No tribunal, cada palavra pode salvar ou condenar uma vida — mas The Practice mostrou que, fora dele, o preço da defesa pode ser ainda mais alto. Criada por David E. Kelley, a série acompanhou o escritório de Bobby Donnell em Boston, revelando não apenas os meandros do sistema judicial americano, mas também os dilemas morais que corroem advogados quando a lei e a consciência entram em choque.
Justiça ou moralidade?
O coração da série está na pergunta que persegue seus personagens: até onde um advogado pode ir para defender um cliente? Casos de assassinato, abuso policial, discriminação e corrupção colocam em jogo não apenas a habilidade jurídica, mas também o peso ético de cada decisão.
Ao contrário de muitos dramas jurídicos que se apoiam no glamour da profissão, The Practice expõe a rotina dura e incômoda da defesa criminal. A série mostra que a lei é um campo minado onde idealismo e pragmatismo raramente andam de mãos dadas.
O tribunal como arena de dilemas humanos
Cada episódio mistura o procedural jurídico clássico — com casos semanais — a arcos narrativos mais longos, explorando como o trabalho afeta os advogados fora do tribunal. Jimmy Berluti, por exemplo, é o eterno subestimado que luta para ser respeitado; Ellenor Frutt enfrenta o machismo e o peso da solidão; Eugene Young equilibra pragmatismo e ética.
Esse enfoque humano dá à série um realismo cru: advogados erram, se contradizem, sofrem. O espectador acompanha não apenas a aplicação da lei, mas também suas falhas, fissuras e injustiças.
De Bobby Donnell a Alan Shore: evolução e legado
Durante boa parte da série, Dylan McDermott lidera como Bobby Donnell, advogado idealista que vê seu escritório crescer enquanto seus princípios se desgastam. Mas é nas temporadas finais que James Spader e William Shatner roubam a cena como Alan Shore e Denny Crane, personagens que se tornariam a espinha dorsal do spin-off Boston Legal.
Essas transições mostram como The Practice não era apenas um drama de tribunal, mas um laboratório narrativo sobre o direito — capaz de gerar personagens icônicos e debates que atravessaram gerações.
O impacto na TV dos anos 1990
Exibida entre 1997 e 2004, The Practice ganhou dois Emmys de Melhor Série Dramática e consolidou David E. Kelley como mestre dos dramas jurídicos. Sua força estava na coragem de tratar casos com complexidade moral, sem respostas fáceis — algo que ressoou em um período em que o público buscava tramas mais adultas e desafiadoras.

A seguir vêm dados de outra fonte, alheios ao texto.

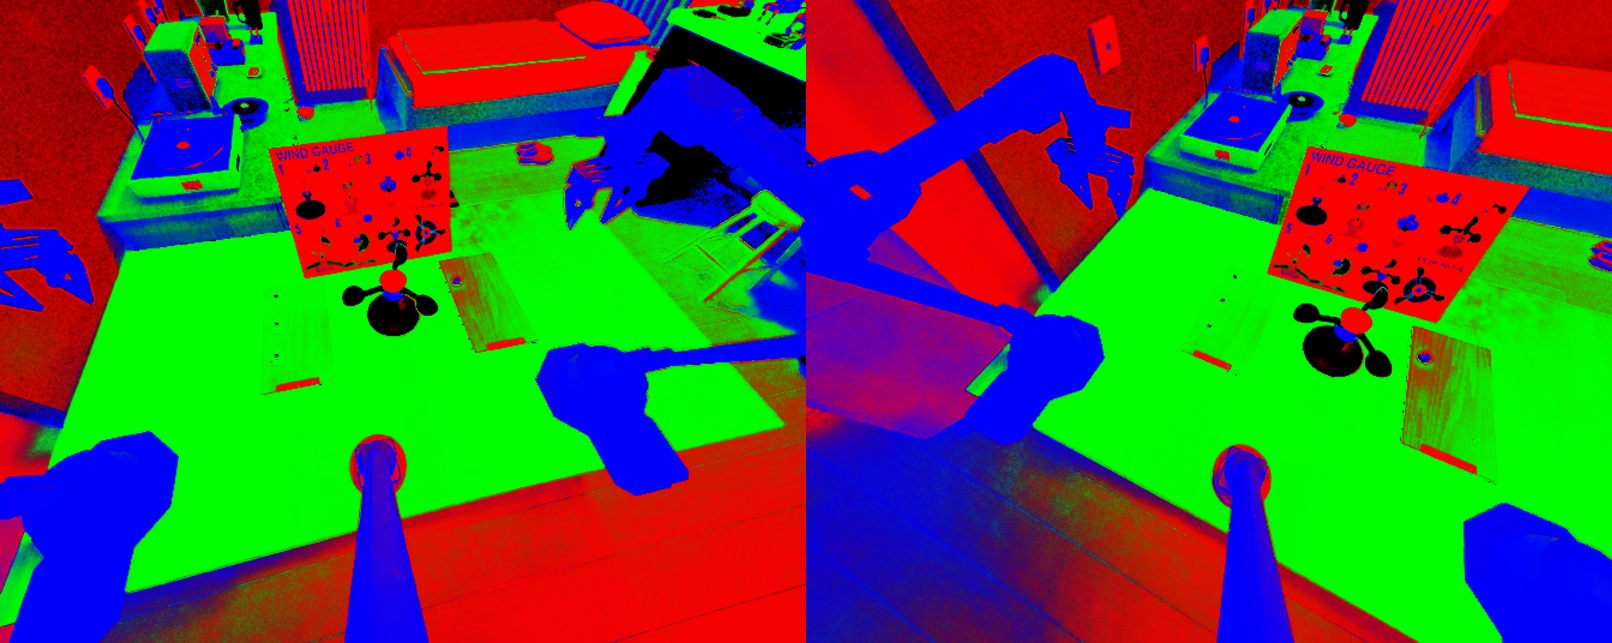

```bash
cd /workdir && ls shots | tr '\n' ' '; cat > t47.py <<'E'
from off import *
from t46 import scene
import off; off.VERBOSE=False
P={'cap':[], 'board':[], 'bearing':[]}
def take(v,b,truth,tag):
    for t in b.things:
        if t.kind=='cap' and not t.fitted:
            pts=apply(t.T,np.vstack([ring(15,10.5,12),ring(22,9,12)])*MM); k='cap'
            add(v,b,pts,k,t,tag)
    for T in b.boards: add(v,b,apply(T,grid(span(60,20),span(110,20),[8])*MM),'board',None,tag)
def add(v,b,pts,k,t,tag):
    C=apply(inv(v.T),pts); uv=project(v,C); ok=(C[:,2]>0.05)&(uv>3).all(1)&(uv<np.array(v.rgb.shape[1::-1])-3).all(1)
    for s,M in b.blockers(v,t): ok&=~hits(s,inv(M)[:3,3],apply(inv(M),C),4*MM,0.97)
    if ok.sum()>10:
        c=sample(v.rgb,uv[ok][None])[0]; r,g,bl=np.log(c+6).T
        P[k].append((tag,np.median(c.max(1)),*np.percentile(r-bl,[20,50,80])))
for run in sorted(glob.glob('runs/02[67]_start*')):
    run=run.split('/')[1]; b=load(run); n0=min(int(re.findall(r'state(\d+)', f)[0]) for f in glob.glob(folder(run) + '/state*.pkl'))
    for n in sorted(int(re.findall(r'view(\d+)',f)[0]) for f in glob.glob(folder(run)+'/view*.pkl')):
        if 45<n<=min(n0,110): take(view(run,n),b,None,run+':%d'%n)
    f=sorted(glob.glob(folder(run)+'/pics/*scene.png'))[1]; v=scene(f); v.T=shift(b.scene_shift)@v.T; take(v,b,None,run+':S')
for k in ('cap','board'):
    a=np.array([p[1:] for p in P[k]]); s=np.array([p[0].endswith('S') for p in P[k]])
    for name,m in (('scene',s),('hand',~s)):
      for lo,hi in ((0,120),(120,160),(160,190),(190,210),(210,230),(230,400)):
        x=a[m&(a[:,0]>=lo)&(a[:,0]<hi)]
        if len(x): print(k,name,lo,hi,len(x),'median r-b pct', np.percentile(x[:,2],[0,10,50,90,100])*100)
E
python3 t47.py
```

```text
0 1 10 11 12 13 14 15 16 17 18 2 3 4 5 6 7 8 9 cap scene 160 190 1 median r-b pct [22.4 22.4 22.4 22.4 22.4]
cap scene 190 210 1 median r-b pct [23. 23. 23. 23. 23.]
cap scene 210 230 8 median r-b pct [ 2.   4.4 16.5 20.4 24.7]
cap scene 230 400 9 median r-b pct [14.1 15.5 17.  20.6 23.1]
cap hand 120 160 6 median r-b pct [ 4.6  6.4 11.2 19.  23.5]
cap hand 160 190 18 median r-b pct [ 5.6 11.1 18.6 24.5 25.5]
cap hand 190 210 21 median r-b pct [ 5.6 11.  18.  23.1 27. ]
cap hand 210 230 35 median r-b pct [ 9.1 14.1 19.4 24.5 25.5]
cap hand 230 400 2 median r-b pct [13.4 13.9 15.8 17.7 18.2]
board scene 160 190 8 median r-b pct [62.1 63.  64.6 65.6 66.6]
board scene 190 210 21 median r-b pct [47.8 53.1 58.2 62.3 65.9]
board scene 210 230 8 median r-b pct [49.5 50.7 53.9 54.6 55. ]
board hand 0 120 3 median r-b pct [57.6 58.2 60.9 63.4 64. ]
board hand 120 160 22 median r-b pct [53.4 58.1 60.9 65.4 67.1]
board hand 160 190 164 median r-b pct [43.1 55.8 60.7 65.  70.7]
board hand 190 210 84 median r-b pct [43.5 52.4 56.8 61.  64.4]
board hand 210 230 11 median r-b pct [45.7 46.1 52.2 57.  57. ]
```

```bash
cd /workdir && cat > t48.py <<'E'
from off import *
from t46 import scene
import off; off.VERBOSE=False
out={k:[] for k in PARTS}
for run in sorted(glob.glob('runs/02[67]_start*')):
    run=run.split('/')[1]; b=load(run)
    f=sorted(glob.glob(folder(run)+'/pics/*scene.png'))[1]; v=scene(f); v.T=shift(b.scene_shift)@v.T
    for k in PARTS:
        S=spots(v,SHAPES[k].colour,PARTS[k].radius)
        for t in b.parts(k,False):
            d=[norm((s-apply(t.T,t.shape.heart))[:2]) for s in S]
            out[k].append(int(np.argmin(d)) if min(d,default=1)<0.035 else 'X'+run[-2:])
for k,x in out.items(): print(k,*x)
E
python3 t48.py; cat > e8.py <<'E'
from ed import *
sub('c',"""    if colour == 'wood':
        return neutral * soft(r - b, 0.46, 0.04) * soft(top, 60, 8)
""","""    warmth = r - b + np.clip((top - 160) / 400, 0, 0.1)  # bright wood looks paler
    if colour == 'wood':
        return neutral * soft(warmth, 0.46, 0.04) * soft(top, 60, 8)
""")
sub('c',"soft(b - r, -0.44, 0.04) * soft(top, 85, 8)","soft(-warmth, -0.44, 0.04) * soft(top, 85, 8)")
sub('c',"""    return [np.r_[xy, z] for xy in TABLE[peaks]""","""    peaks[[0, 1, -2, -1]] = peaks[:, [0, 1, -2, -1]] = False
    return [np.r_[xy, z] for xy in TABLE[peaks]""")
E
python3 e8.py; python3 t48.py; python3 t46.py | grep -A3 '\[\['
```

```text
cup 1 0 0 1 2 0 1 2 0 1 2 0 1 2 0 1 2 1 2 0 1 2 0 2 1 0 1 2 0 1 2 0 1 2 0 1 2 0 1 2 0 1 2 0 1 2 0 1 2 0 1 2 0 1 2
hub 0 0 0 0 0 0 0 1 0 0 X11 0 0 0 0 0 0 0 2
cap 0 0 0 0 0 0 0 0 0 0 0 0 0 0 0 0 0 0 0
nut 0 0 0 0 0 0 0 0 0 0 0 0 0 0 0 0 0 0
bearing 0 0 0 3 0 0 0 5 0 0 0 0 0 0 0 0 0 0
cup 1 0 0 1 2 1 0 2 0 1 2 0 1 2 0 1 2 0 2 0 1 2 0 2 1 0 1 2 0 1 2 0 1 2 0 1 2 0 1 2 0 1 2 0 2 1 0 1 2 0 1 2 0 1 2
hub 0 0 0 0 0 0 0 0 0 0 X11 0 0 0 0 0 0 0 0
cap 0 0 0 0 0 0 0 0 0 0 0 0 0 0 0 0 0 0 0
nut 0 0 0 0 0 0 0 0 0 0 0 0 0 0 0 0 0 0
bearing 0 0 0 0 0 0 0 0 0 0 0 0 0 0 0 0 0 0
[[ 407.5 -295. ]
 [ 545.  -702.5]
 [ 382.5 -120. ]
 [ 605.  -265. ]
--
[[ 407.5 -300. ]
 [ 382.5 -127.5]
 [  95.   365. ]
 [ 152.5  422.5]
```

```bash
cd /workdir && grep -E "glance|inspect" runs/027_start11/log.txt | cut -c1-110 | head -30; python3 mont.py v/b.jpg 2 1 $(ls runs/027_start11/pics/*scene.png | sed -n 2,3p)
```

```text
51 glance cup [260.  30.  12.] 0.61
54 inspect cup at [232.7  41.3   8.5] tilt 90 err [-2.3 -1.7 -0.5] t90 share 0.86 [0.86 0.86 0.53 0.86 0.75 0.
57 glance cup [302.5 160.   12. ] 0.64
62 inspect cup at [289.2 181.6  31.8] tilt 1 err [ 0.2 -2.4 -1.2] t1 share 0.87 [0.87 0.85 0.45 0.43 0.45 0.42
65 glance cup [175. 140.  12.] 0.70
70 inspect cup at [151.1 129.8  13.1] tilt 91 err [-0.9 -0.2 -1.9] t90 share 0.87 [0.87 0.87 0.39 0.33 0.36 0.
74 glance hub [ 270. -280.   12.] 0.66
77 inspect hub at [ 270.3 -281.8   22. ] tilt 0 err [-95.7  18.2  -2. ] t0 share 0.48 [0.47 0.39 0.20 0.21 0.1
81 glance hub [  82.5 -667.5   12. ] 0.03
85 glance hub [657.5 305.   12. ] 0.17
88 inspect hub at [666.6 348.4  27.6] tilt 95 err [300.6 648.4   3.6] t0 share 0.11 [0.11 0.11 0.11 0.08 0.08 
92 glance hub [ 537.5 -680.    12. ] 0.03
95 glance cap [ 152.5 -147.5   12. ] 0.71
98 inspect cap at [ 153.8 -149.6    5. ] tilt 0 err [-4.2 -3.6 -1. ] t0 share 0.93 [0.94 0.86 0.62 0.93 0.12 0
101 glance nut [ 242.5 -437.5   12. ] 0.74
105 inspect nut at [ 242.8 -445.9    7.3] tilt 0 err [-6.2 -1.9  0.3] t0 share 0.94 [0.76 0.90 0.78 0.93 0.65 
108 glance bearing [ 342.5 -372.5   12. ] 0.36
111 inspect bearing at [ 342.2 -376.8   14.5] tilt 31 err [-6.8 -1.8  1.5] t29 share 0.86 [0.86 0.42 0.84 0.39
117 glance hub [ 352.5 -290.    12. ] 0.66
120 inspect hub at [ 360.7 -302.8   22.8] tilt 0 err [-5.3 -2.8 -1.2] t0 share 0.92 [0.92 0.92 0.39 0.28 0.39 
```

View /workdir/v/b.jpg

O spin-off Boston Legal herdaria parte desse DNA, mas com um tom mais satírico. Já The Practice permanece como registro de uma era em que o drama jurídico ousava ser desconfortável, refletindo desigualdades e falhas institucionais de frente.
Entre lei e humanidade
Ao relacionar crimes e dilemas morais a questões sociais como desigualdade, discriminação e corrupção, a série dialoga diretamente com temas atuais e com os Objetivos de Desenvolvimento Sustentável — especialmente os ligados a justiça, instituições eficazes e redução de desigualdades.
No fim, The Practice lembra que advogar não é apenas dominar códigos e precedentes, mas também carregar no íntimo o peso de cada decisão. Defender a justiça, afinal, nem sempre é o mesmo que defender a verdade.